By Jim Park, with Faith Hoyt
The largest and longest food distribution program was the daily feeding of the Israelites with manna for 40 years. Jesus fed the multitudes during His ministry on Earth. The church has a longstanding and firm Biblical foundation to become a channel of blessing to feed and minister to the needy, and the San Marcos church has taken up this call.
The beginning of Manna Mesa
After retiring from the military, Doug Rosendahl began a personal ministry to help feed hungry veterans and others in the San Marcos, Calif., area. Pastor Jim Park, Pacific Union personal ministries volunteer coordinator, joined with him to begin a weekly food distribution to the community starting in January 2019.
Doug worked tirelessly to get the food, and Jim focused on ministering to the people who came. Every week, Doug and his team would pick up food from local food stores (this is called “fresh rescue”) in addition to advocating for large quantities of food to be delivered from the San Diego and North County Food Banks.

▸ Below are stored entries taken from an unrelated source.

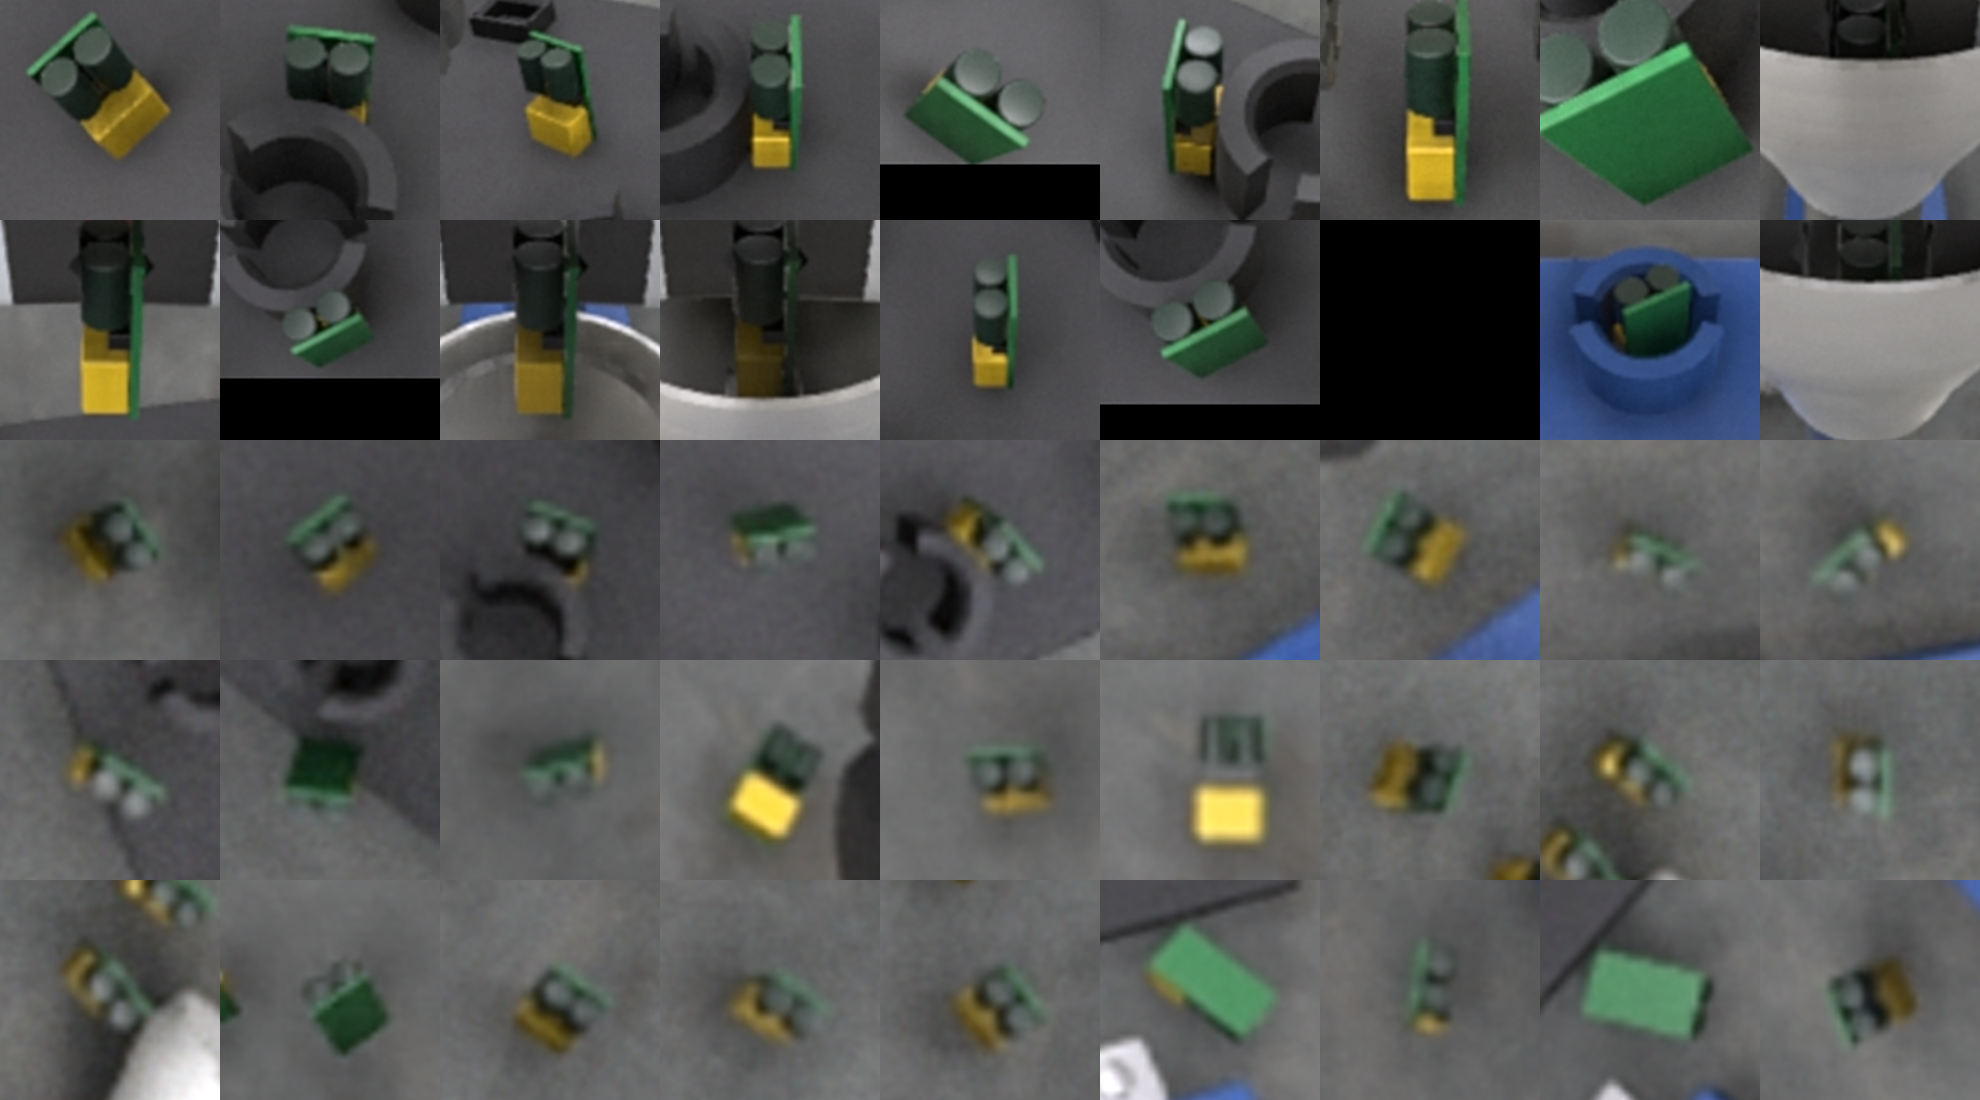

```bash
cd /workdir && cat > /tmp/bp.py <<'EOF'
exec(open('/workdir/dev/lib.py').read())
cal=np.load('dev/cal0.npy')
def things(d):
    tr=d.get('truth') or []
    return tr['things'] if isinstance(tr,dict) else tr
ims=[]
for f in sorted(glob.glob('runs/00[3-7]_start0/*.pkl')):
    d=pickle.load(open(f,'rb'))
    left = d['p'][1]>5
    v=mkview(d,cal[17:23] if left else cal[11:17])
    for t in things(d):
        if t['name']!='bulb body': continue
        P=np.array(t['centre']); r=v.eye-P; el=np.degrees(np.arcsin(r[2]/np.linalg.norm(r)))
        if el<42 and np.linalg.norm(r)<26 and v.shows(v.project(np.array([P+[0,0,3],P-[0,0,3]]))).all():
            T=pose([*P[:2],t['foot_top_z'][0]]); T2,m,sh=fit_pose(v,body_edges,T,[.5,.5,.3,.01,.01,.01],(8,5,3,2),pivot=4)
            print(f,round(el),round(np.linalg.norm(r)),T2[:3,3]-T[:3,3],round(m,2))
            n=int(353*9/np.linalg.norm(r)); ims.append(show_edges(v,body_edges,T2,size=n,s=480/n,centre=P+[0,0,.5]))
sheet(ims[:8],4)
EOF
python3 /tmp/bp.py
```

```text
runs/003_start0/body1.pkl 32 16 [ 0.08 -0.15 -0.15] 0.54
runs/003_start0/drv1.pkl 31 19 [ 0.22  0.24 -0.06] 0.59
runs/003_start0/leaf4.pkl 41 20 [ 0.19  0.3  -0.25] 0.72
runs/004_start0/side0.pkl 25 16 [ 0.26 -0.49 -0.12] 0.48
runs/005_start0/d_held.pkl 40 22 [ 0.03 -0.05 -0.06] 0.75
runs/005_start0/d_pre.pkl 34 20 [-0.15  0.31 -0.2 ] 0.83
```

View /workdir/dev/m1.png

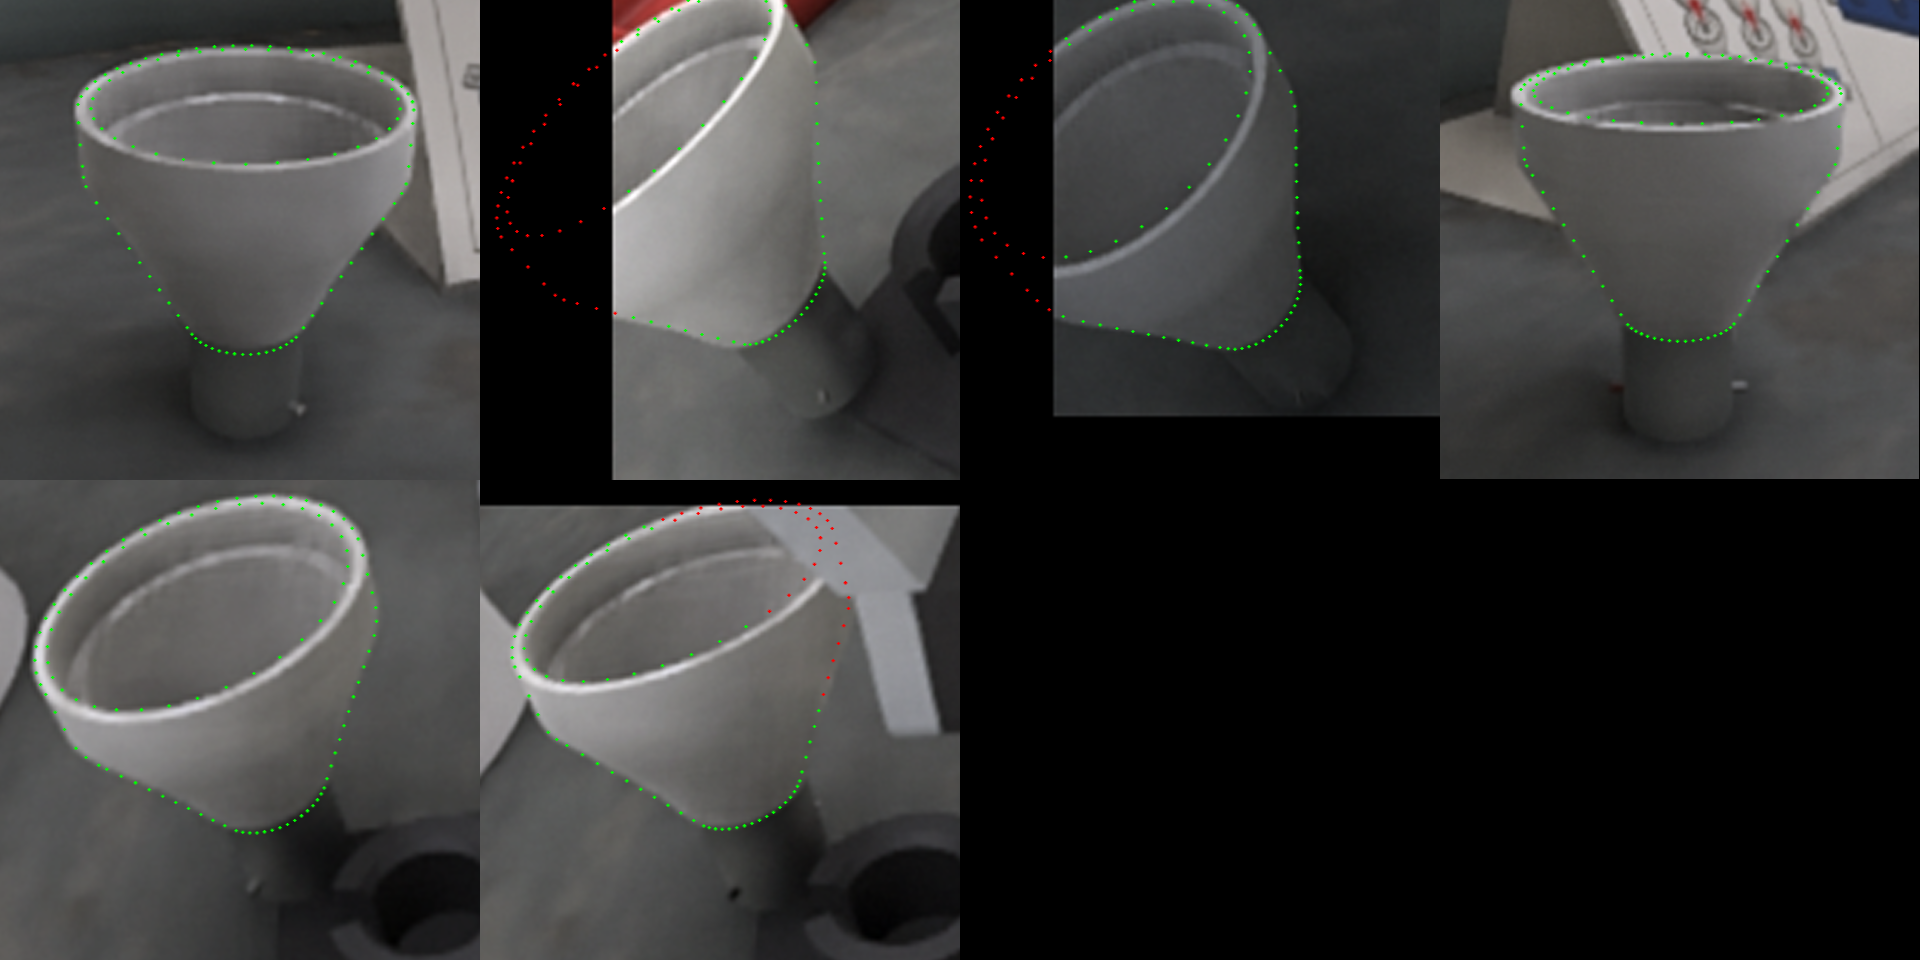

Within four months, nearly 100 people were coming to the Manna Mesa food bank on a weekly basis. Every week new aspects were added to the ministry. Volunteers started to help, wearing aprons printed with the logo.
After several months, Manna Mesa began using a database program called Oasis to keep track of people who were getting food. Each person would fill out an information sheet, get their picture taken, and then be issued a card, which would be scanned when they came to pick up food.
In June 2019, this database was used to call the parents of the children who were coming to the food bank, inviting them to Vacation Bible School. Thirty children from the community came as a result of this effort, demonstrating the great potential of the food distribution program to not only feed the hungry but to minister to their souls as well.
Jossy Broden, who was the director of the Vacation Bible School, is now also serving as director of Volunteer Services, along with her husband Adavid, to provide leadership to the program.
Jesus told His disciples that He would make them “fishers of men” (Matthew 4:19).
With so many good interests being generated by Manna Mesa, effective nets are being developed to bring people into the church.
One such comprehensive follow-up (pre-COVID) was initiated and run by San Marcos church Pastor Basil Bell, along with Pastors Cruz and Acevedo. They received the printouts from Oasis and made a database of Hispanic names, who were called and enlisted in Bible studies. A two-week evangelistic campaign reaped the interests and others are currently being followed up.
One of the important principles of a good ministry program is its reproducibility. The Valley Center church, which is in a nearby town, heard about the program and came to observe the San Marcos church food distribution, volunteering to get a feel for the ministry. They began their own successful food distribution modeled after what they had learned. Because of the tons of food San Marcos church gets every week, it is able to supply food for their program until they are able to get enough on their own.
Super pantry status
Because of the COVID-19 crisis, a drive-through service is provided and the people stay in their cars in order to maintain social distance. Currently, every Tuesday from 3:00 to 6:00 p.m., the program serves 270 cars a week and approximately 400 families (some of the vehicles pick up for more than one household). Since there is limited parking, and to avoid increased traffic, each car is given a time to come to the church.
Feeding San Diego—a member of Feeding America, the premier non-profit Food Distribution organization in the nation—offered financial assistance to the 500 organizations it services in San Diego county. San Marcos church was one of 35 chosen to receive a $20,000 grant to build up the infrastructure its ministry. Recently they received another $15,000 to continue to feed the needy on Tuesday, Sabbath, and Sunday afternoons.
The greatest advantage of a weekly food distribution program is the weekly contact with the people. Any ministry where you can mingle with the people on an ongoing basis has a distinct advantage over a “one-shot” program where your ability to properly meet and minister to the individuals who come is limited.
With over 1,000 names from the community in its database, the church is now planning on how to best follow up the positive response to their feeding program. There are plans to hand out Discover Bible lessons to those who are interested, beginning with the 20 non-Adventist volunteers who come and help on a weekly basis and then expanding to those who visit the food bank.
Although the pandemic prevents going door-to-door, there are still many opportunities for a personal ministry with those who come the church campus every week, not only giving them the food which perishes but “the bread that comes down from heaven, which anyone may eat and not die” (John 6:50, NIV).
Like a mustard seed, Manna Mesa began small, but through weekly prayer and hard work, it has grown into a strong ministry. Lay participation and leadership have been key to its ongoing success, and the team is committed to making their weekly food distribution a dynamic means to feed both the physical and soul hunger of their community.